М. А. и П. А. Платоновым

28 апреля 1934 г. Ашхабад

Ашхабад, 28/IV 34.

Дорогие Муся и Тотик!

Я вернулся из своих поездок по Туркмении. Больше, может быть, не поеду никуда. Возвращаться думаю 2 или 3 мая. 2-го кончается мой срок. Но здесь в обязательном порядке оставляют пробыть на съезде туркменских писателей, который откроется 8/V, тогда я выеду в Москву 10 или 11/V (поезд идет в Москву 2 раза в неделю).

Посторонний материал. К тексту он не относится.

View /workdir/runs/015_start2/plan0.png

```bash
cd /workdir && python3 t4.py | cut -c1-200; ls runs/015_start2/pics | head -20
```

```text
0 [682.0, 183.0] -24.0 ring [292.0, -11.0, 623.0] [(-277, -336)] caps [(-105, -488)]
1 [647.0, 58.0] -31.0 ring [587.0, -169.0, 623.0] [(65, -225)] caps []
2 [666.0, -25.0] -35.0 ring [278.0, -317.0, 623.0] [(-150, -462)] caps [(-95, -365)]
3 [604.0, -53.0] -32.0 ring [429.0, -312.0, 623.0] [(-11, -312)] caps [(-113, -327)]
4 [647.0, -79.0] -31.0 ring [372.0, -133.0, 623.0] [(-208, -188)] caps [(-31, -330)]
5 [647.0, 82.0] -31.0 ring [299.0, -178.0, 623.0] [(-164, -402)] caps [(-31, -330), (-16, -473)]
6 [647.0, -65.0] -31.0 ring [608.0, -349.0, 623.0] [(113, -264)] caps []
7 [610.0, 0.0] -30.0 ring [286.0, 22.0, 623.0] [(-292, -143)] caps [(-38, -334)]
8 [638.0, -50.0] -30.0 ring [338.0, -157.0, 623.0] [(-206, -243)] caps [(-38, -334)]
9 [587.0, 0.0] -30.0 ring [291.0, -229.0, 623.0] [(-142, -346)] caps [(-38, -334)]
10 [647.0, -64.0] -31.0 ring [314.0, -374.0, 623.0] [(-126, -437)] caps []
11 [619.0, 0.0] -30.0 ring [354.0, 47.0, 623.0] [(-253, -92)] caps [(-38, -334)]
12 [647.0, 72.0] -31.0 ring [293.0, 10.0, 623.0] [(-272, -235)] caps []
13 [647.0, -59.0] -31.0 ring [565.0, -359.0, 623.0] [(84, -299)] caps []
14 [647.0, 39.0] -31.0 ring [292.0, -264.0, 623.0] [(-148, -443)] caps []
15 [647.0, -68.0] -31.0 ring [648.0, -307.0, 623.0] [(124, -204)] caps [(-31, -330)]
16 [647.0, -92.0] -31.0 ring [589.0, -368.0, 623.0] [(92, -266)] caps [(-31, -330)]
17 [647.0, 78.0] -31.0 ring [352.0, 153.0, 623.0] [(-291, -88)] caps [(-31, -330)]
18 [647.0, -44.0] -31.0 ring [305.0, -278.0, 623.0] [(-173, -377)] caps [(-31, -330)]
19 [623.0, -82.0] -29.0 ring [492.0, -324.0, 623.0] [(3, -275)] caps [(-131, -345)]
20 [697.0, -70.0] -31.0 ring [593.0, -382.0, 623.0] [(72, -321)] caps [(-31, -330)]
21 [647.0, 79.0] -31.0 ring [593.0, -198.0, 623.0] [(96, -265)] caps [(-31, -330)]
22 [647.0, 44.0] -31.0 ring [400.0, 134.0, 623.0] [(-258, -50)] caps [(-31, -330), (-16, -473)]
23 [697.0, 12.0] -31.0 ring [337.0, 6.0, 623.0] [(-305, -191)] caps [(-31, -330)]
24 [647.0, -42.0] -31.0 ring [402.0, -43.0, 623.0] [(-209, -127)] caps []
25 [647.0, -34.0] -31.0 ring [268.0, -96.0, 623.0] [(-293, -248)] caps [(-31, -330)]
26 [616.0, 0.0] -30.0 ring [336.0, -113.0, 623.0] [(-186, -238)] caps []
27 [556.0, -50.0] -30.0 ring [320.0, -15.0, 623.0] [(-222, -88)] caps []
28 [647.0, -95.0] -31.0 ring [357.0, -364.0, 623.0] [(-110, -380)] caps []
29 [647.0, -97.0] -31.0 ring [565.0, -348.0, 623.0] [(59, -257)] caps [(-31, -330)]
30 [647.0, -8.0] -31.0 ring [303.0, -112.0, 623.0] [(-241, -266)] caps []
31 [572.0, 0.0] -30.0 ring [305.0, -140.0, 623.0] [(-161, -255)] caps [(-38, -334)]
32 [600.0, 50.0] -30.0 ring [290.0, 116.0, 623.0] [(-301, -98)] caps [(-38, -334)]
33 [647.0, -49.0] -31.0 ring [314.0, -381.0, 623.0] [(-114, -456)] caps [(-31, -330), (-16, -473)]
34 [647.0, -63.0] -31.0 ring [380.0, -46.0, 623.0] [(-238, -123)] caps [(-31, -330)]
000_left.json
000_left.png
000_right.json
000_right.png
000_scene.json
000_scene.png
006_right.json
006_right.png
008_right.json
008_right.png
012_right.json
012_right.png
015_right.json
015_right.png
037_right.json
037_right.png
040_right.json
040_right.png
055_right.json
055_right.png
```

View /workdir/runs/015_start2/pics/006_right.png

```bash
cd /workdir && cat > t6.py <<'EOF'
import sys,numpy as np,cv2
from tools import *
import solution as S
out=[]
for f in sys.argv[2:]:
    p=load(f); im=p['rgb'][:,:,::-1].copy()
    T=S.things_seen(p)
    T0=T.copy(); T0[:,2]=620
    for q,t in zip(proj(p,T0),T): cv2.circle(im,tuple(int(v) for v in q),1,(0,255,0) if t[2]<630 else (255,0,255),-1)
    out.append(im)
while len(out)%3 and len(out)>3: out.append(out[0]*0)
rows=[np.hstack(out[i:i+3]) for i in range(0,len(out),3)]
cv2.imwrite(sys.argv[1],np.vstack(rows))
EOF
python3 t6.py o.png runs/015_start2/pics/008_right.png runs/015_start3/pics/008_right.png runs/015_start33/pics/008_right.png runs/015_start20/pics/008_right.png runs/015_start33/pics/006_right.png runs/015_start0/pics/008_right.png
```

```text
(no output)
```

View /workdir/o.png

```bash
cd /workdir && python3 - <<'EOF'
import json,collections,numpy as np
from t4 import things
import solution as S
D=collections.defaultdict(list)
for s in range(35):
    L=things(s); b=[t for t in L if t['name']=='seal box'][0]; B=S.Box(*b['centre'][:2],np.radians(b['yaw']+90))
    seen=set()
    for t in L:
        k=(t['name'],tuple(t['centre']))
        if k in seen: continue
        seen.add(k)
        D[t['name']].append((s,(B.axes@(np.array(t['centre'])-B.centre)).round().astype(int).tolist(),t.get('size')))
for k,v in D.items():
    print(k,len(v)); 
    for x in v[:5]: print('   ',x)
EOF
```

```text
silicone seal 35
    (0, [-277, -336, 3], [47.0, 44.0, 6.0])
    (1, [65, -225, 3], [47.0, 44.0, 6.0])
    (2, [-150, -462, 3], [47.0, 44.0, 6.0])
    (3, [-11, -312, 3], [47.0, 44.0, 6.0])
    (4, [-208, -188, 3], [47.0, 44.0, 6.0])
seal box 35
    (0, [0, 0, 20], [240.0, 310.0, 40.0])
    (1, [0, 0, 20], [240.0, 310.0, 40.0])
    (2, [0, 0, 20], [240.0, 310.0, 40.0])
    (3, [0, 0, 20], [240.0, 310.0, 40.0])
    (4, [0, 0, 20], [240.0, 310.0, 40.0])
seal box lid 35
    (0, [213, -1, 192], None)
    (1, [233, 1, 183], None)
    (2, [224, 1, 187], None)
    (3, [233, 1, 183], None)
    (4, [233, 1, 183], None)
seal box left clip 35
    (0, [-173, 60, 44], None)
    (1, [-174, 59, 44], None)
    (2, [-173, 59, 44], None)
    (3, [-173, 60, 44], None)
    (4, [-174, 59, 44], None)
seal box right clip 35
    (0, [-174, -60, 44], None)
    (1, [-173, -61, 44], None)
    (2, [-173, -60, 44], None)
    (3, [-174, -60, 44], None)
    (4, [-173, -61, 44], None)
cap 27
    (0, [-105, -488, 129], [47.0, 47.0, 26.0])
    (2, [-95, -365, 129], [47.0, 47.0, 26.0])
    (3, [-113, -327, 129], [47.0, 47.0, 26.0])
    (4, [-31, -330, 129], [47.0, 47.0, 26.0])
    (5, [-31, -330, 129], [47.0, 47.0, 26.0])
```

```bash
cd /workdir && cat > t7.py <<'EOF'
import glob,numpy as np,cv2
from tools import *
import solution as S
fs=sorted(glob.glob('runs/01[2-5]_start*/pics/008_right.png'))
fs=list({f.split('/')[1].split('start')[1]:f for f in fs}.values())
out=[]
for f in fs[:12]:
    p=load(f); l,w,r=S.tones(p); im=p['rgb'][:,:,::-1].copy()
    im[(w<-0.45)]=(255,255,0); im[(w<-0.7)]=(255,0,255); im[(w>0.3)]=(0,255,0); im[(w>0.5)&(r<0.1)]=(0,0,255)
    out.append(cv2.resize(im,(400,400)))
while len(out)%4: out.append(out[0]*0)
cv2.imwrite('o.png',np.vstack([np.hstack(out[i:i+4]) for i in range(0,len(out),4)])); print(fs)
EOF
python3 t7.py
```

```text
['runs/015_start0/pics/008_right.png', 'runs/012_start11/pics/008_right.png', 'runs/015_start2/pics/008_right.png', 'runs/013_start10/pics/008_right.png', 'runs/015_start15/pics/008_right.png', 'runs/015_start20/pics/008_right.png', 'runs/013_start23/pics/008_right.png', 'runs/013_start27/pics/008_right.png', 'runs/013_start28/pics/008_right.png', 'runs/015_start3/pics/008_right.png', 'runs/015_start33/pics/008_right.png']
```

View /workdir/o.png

Однако я думаю вырваться и уехать еще до съезда — 2 или 3 мая, тогда приеду 8, 9 или 10 мая в Москву. Как это выйдет — на днях сообщу.

От своих путешествий я сильно утомился. Ездить очень трудно, в особенности по пустыне, хотя я очень терпеливо переношу жару. В юго-восточных Каракумах (на карте ниже Чарджуя по р<еке> Амударье) я первый увидал два ярких глаза в темной песчаной норе. Бывший со мной директор песчаной станции сказал, что это каракурт — редкий черный паук. А узбек-инженер, тоже бывший в нашей группе, убежал от страха: каракурт прыгает и укус его, говорят, смертелен.

Здесь еще сильно утомляешься оттого, что весной Туркмения как теплица под стеклом — трудно дышать от горячего влажного воздуха. Чтобы жить, здесь надо еще долго привыкать.

Сегодня мне привили черную оспу — другим привили ее раньше. Говорят, здесь это обязательно.

Я сильно соскучился по тебе и Тотику. Вы мне почти не пишете: ты написала только одно письмо, Тотик два. Мне трудно понять, что это значит. Я вам послал в три приема (как только получал деньги) 500 + 400 + 250 = 1150 р<ублей>. А Тотик в письме от 18/IV пишет, что еще и первых 500 р<ублей> не получали и что он там голодает, а я пьянствую. Когда я был 18—19/IV в Репетеке (потом был два дня в Байрам-Али, откуда посылал телеграмму), то мне пришлось почти два дня не есть, а пить я хотел только воду.

15 или 16 я послал в чужой посылке сапоги Тотику. Открыткой я написал, где и когда нужно получить эти сапоги. Получили вы эту открытку?

Рассказывать о Туркмении в письме слишком длинно и может выйти даже непонятно. Например, был случай на днях. Женщина-туркменка, член партии, известный работник, развелась со своим мужем, тоже туркменом, и стала жить одна. Проходит время. Туркменка сходится с другим туркменом и выходит, кажется, за него замуж. Тогда бывший муж приходит к ней, застает ее одну и начисто, в один удар, отрезает бывшей жене голову. «Изменя», жена, даже оформленная по советскому закону в виде развода, здесь не всегда прощается. Вместе с тем нигде, наверно, нет такого уважения к женщине, нигде она так высоко не ценится, как здесь, но взамен от нее требуется абсолютная верность. Здесь нельзя, например, спросить обычную вещь у знакомого туркмена: как здоровье вашей жены? Он ответит: а тебе какое дело? — и станет врагом, а то и пустит в дело силу.

М<ожет> б<ыть>, это мое последнее письмо, если я не останусь здесь дольше. Я тебя ведь спрашивал в одном письме — оставаться ли мне дольше или нет? Ты по обычаю ничего не ответила. Все это чудно, но неприятно.

Попроси Тотика, чтобы он не баловался там, не попадал ни в какие <часть листа утрачена> пусть он слушается тебя и бережет мать, а ты береги его.

Скоро я приеду домой.

Целую вас обоих.

Поздравляю тебя с днем рождения вторично. Целую крепко…

Андрей.

Вот на всякий случай еще раз сообщаю адрес, где нужно получить сапоги Тотика:

Старая Башиловка, д. 8, кв.1, Ел<ена> Як<овлевна> Новицкая (жена Трабского) — остановка у бегов. Телеф<он> Д-1-75-81.

Впервые: Волга, 1975. С. 169 (фрагмент).
Печатается по: Архив. С. 511–513. Публикация Е. Роженцевой.